Secondly, and more importantly, ice is disappearing at a rate far exceeding the upper bound of expectations projected by models built by the Intergovernmental Panel on Climate Change (IPCC). In the panel’s 2014 assessment, its mid-range simulations (RCP4.5) suggested that global sea-levels might rise by 53 cm by 2100. But the IMBIE team’s studies show that ice losses from Antarctica and Greenland are far more serious, and will likely add another 17 cm to the IPCC estimates.

“Today, the ice sheets contribute about a third of all sea-level rise, whereas during the 1990s their contribution was actually pretty small at about 5%. This has important implications for the future, for coastal flooding and erosion,” said Andrew Shepherd, professor at the University of Leeds and co-leader of the IMBIE project, in a BBC interview. He went on to say that other IPCC studies have shown that for every centimetre of increased sea level, approximately two million coastal residents will be displaced, thus forcing us to consider the possibility that we could be facing a displacement of 140 million people by the end of the century.

These epochal phenomena are driven by forces of nature that dwarf our human ‘initiatives’, and the question we should be asking ourselves is whether the solutions so far presented by our politicians may do us more harm than good. These include such particular measures as carbon taxes, which only hurt the poorer among us and are of dubious efficacy, or more general panaceas from on high like the paraded Green New Deal, effectively beckoning forth the end of the global economy as we know it.
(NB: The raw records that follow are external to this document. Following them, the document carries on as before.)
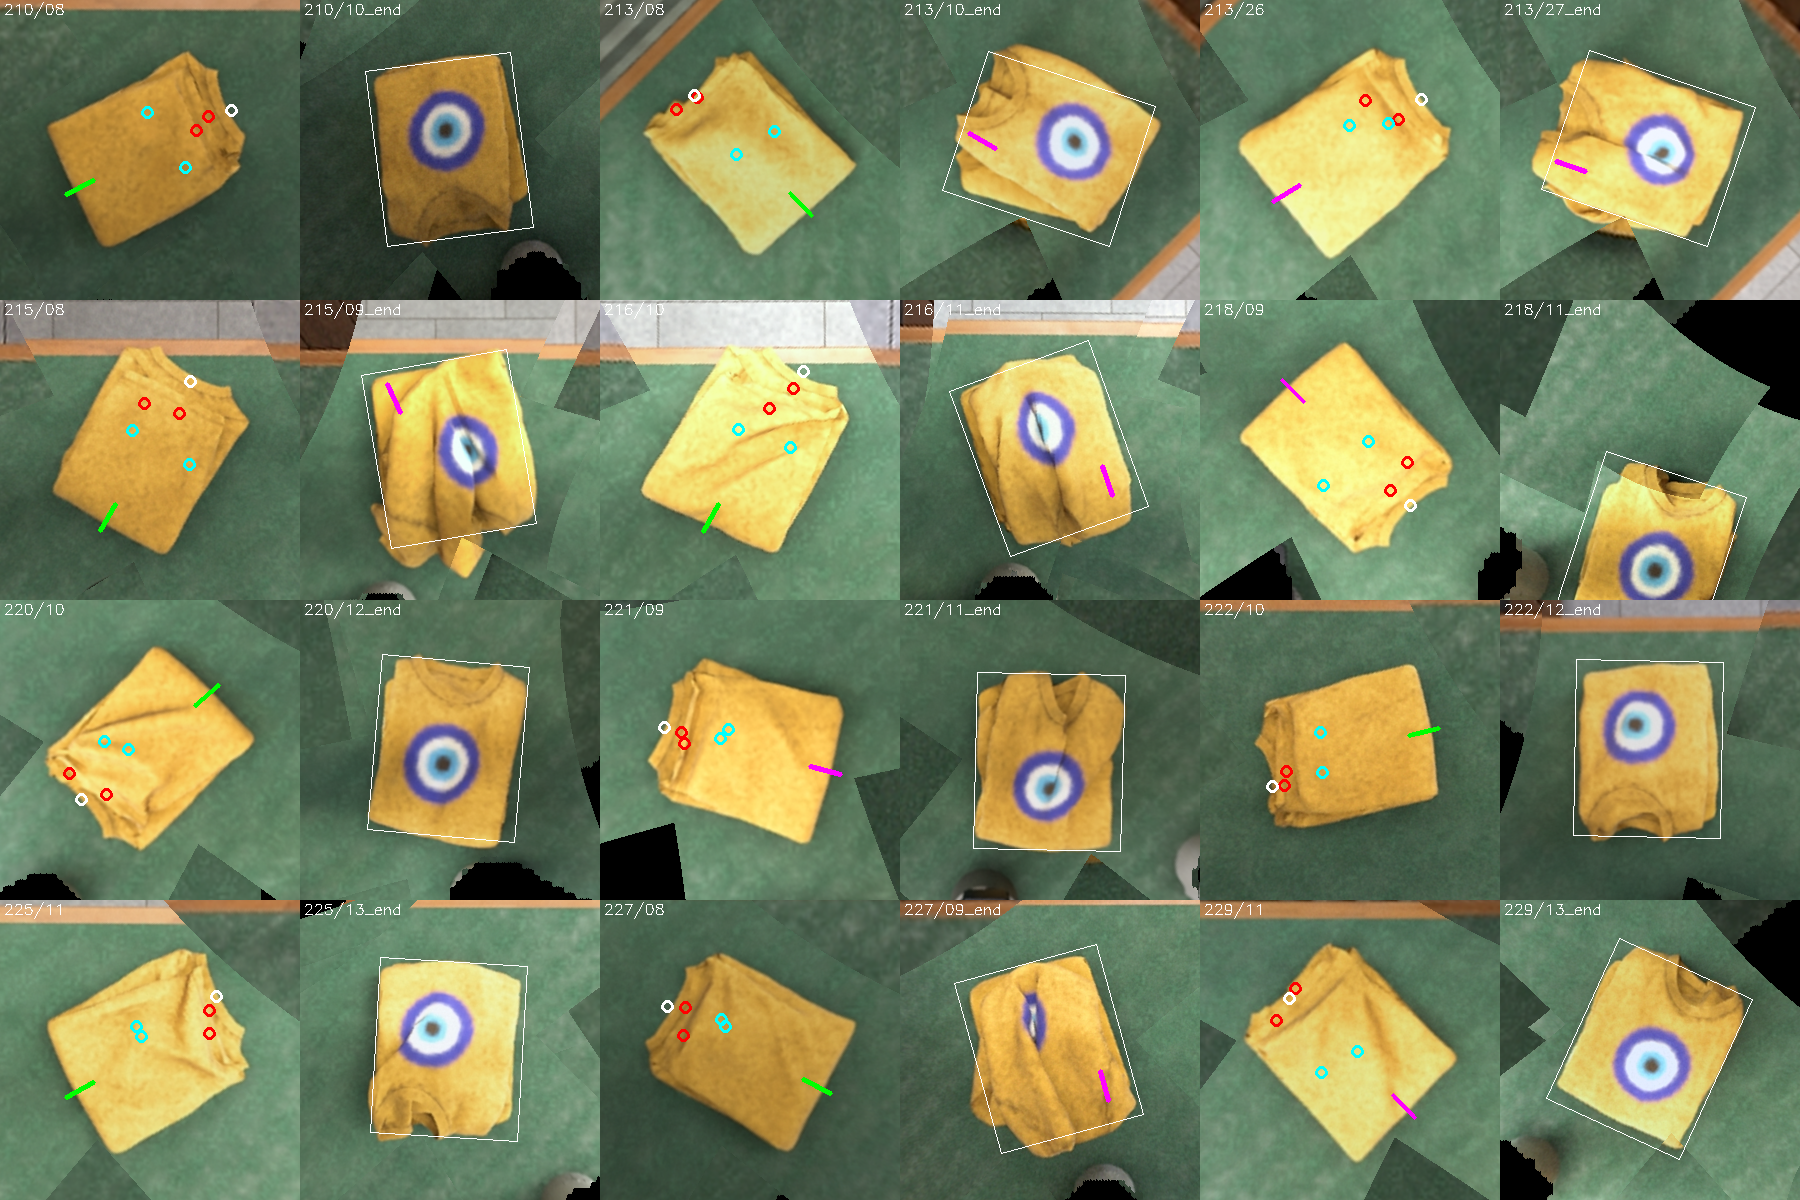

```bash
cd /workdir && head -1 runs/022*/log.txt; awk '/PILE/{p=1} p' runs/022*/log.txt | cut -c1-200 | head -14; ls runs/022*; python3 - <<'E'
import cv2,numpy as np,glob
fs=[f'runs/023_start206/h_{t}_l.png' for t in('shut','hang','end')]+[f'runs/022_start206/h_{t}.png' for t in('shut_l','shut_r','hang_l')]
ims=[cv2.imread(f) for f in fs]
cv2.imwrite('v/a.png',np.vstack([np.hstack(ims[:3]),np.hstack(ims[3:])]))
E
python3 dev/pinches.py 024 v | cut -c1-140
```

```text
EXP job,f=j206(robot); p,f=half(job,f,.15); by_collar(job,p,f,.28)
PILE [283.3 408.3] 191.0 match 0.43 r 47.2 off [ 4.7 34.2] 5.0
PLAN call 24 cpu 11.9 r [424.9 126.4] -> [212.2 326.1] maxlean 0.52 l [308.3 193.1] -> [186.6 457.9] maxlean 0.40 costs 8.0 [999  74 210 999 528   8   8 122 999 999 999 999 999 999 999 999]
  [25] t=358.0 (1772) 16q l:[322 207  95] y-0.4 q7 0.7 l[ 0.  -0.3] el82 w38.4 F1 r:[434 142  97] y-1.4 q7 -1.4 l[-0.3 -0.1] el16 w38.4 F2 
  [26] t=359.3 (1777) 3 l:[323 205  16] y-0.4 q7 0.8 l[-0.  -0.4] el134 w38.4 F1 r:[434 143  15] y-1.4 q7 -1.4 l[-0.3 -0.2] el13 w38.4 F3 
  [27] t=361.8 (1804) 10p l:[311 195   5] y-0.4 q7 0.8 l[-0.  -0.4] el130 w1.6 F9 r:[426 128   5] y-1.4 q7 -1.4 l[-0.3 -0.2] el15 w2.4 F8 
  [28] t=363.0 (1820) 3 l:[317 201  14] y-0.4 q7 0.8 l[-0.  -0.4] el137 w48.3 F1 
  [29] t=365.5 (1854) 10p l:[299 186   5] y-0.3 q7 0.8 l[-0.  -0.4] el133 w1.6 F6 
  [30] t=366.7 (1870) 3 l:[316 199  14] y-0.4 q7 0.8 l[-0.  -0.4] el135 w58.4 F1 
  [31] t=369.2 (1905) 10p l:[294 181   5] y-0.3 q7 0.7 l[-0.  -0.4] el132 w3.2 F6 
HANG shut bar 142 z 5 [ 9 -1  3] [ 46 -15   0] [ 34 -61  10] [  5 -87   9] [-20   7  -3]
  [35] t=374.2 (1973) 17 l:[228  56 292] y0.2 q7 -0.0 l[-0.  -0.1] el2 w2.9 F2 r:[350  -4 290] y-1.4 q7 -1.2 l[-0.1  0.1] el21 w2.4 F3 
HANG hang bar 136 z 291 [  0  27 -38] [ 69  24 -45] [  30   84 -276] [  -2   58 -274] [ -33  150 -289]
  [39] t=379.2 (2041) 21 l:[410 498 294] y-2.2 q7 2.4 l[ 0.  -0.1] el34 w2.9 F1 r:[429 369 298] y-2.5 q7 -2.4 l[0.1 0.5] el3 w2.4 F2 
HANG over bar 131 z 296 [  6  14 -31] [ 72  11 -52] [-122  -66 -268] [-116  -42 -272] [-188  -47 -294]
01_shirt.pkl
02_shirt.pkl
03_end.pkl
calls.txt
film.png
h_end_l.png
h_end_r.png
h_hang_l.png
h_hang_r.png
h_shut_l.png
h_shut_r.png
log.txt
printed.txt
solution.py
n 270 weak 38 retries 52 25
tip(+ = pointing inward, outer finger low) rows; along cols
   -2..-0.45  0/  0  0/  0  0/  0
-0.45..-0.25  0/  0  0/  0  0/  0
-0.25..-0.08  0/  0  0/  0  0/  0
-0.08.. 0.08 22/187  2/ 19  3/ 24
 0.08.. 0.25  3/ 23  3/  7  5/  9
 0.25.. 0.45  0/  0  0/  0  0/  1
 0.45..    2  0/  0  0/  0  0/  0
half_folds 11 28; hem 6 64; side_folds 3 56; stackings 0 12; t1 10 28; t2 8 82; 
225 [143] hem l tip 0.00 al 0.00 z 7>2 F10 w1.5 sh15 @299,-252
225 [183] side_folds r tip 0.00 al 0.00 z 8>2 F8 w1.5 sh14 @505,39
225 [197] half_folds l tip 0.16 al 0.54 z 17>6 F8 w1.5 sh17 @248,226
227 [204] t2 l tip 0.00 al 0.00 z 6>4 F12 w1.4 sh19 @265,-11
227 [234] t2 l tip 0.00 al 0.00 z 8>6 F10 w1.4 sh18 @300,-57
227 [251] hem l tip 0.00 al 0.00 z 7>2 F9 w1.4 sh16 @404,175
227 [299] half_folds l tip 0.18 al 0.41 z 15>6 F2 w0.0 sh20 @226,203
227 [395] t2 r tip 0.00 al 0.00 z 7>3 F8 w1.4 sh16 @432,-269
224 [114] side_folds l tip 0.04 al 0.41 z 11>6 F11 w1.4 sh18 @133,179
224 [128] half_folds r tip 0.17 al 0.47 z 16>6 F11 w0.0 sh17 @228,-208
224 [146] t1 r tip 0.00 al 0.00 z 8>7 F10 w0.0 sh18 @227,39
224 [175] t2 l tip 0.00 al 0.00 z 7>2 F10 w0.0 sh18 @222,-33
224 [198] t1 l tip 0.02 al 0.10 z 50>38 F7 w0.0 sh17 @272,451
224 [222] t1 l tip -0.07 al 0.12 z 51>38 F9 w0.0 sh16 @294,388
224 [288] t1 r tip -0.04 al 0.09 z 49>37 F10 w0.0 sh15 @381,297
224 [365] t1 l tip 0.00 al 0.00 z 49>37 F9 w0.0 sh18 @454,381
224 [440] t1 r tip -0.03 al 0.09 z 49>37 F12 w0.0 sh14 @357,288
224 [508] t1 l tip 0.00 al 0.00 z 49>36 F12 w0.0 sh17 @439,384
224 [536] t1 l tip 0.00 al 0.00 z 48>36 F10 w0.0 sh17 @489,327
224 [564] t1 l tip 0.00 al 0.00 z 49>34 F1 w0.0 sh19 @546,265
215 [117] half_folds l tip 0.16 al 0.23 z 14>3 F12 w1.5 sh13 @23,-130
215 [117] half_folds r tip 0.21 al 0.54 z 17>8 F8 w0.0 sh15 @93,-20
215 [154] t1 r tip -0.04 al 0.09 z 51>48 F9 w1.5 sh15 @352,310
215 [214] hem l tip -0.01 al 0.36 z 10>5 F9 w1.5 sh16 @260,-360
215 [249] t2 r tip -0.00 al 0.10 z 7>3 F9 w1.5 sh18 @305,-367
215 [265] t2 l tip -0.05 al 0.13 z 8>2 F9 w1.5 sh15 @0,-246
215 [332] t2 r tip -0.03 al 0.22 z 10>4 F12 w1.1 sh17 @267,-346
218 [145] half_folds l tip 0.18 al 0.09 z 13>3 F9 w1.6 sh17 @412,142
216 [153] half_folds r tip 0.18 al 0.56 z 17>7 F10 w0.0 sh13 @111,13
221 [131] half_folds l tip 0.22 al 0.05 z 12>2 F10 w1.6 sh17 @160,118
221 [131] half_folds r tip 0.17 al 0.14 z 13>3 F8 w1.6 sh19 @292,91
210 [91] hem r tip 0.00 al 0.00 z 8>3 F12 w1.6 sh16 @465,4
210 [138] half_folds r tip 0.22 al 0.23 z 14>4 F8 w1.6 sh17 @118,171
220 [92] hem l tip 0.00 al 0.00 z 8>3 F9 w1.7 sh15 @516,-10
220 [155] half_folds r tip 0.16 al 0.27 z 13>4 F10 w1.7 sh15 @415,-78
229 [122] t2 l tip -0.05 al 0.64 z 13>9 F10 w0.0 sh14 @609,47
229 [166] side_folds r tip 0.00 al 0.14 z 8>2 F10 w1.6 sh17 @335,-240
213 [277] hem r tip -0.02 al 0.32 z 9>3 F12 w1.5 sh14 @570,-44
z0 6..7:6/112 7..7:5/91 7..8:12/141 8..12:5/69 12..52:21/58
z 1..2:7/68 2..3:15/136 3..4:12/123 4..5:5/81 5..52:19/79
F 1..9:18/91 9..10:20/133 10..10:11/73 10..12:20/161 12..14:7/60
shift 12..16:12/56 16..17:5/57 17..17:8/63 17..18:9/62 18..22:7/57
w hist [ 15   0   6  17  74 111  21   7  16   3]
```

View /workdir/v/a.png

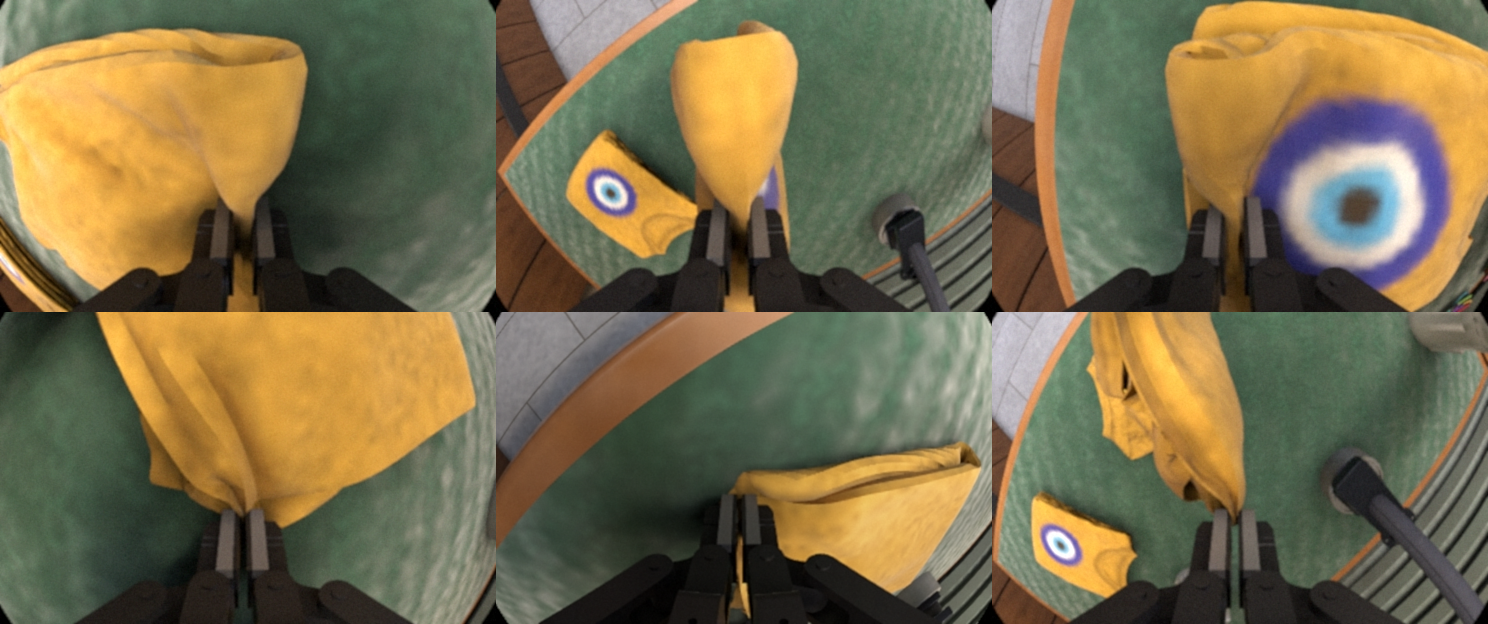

Have we really grasped the social implications of these decisions? Recent uprisings in France reveal the contrary. Also, we should consider that we could be strategically wrong. Why call on countries to drastically cut carbon emissions when, in the near future, they will need to harness their productive capabilities to build barriers and seawalls around their coastlines and cities? And how can we limit deforestation if urban areas will have to expand inland in order to relocate millions of coastal inhabitants?

Those who are supposed to guard us should be forced to consider these and other questions seriously, lest we find ourselves facing Goliath, sling in hand, and wondering why we threw away the stones.